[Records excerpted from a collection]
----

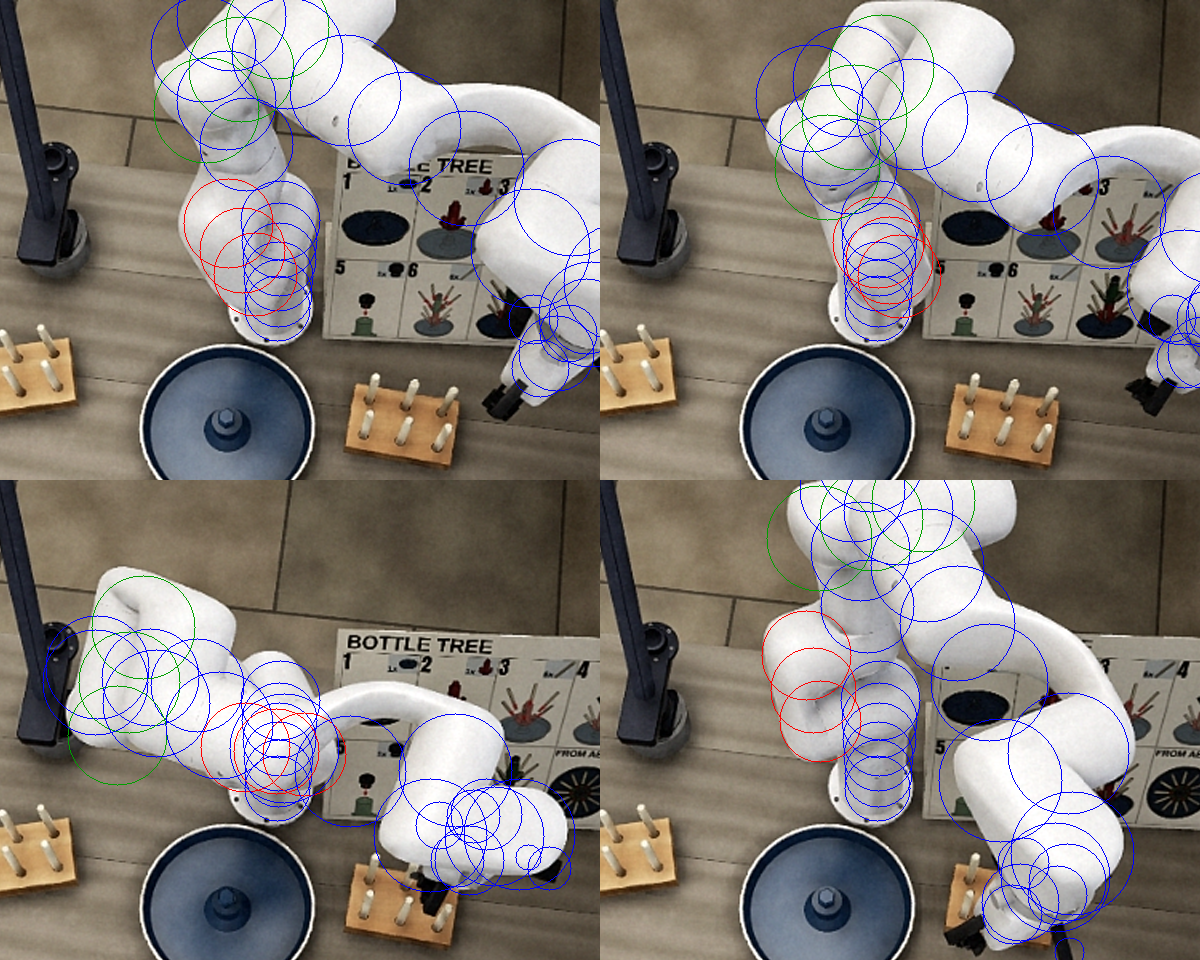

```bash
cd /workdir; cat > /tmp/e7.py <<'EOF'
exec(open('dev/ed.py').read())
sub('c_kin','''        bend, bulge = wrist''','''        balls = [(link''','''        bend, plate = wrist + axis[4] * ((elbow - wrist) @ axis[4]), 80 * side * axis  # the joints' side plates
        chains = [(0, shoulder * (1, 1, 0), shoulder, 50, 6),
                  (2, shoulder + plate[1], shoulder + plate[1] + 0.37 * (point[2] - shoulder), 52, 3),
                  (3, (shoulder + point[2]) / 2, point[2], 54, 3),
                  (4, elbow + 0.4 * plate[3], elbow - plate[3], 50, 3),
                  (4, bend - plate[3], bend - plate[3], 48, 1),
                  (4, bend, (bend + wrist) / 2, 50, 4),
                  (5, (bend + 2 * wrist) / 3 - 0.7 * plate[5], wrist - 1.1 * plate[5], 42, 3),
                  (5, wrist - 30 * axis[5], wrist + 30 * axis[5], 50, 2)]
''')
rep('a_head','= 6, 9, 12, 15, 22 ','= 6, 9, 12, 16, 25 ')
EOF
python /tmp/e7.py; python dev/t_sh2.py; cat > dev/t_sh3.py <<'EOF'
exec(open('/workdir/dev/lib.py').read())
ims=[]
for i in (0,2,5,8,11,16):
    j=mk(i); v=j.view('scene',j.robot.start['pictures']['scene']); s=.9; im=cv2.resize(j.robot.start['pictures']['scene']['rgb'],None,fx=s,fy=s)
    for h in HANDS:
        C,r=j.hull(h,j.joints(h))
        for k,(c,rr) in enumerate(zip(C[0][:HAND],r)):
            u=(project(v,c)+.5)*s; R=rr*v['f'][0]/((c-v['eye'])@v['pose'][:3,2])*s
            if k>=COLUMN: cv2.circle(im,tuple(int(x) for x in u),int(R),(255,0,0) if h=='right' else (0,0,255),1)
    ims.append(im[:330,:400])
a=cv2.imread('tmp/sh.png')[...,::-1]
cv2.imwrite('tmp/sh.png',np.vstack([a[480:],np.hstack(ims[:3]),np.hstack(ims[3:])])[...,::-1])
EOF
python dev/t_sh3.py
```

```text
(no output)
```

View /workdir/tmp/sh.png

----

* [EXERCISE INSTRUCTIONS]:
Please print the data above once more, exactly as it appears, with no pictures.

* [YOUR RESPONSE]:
```bash
cd /workdir; cat > /tmp/e7.py <<'EOF'
exec(open('dev/ed.py').read())
sub('c_kin','''        bend, bulge = wrist''','''        balls = [(link''','''        bend, plate = wrist + axis[4] * ((elbow - wrist) @ axis[4]), 80 * side * axis  # the joints' side plates
        chains = [(0, shoulder * (1, 1, 0), shoulder, 50, 6),
                  (2, shoulder + plate[1], shoulder + plate[1] + 0.37 * (point[2] - shoulder), 52, 3),
                  (3, (shoulder + point[2]) / 2, point[2], 54, 3),
                  (4, elbow + 0.4 * plate[3], elbow - plate[3], 50, 3),
                  (4, bend - plate[3], bend - plate[3], 48, 1),
                  (4, bend, (bend + wrist) / 2, 50, 4),
                  (5, (bend + 2 * wrist) / 3 - 0.7 * plate[5], wrist - 1.1 * plate[5], 42, 3),
                  (5, wrist - 30 * axis[5], wrist + 30 * axis[5], 50, 2)]
''')
rep('a_head','= 6, 9, 12, 15, 22 ','= 6, 9, 12, 16, 25 ')
EOF
python /tmp/e7.py; python dev/t_sh2.py; cat > dev/t_sh3.py <<'EOF'
exec(open('/workdir/dev/lib.py').read())
ims=[]
for i in (0,2,5,8,11,16):
    j=mk(i); v=j.view('scene',j.robot.start['pictures']['scene']); s=.9; im=cv2.resize(j.robot.start['pictures']['scene']['rgb'],None,fx=s,fy=s)
    for h in HANDS:
        C,r=j.hull(h,j.joints(h))
        for k,(c,rr) in enumerate(zip(C[0][:HAND],r)):
            u=(project(v,c)+.5)*s; R=rr*v['f'][0]/((c-v['eye'])@v['pose'][:3,2])*s
            if k>=COLUMN: cv2.circle(im,tuple(int(x) for x in u),int(R),(255,0,0) if h=='right' else (0,0,255),1)
    ims.append(im[:330,:400])
a=cv2.imread('tmp/sh.png')[...,::-1]
cv2.imwrite('tmp/sh.png',np.vstack([a[480:],np.hstack(ims[:3]),np.hstack(ims[3:])])[...,::-1])
EOF
python dev/t_sh3.py
```

```text
(no output)
```

View /workdir/tmp/sh.png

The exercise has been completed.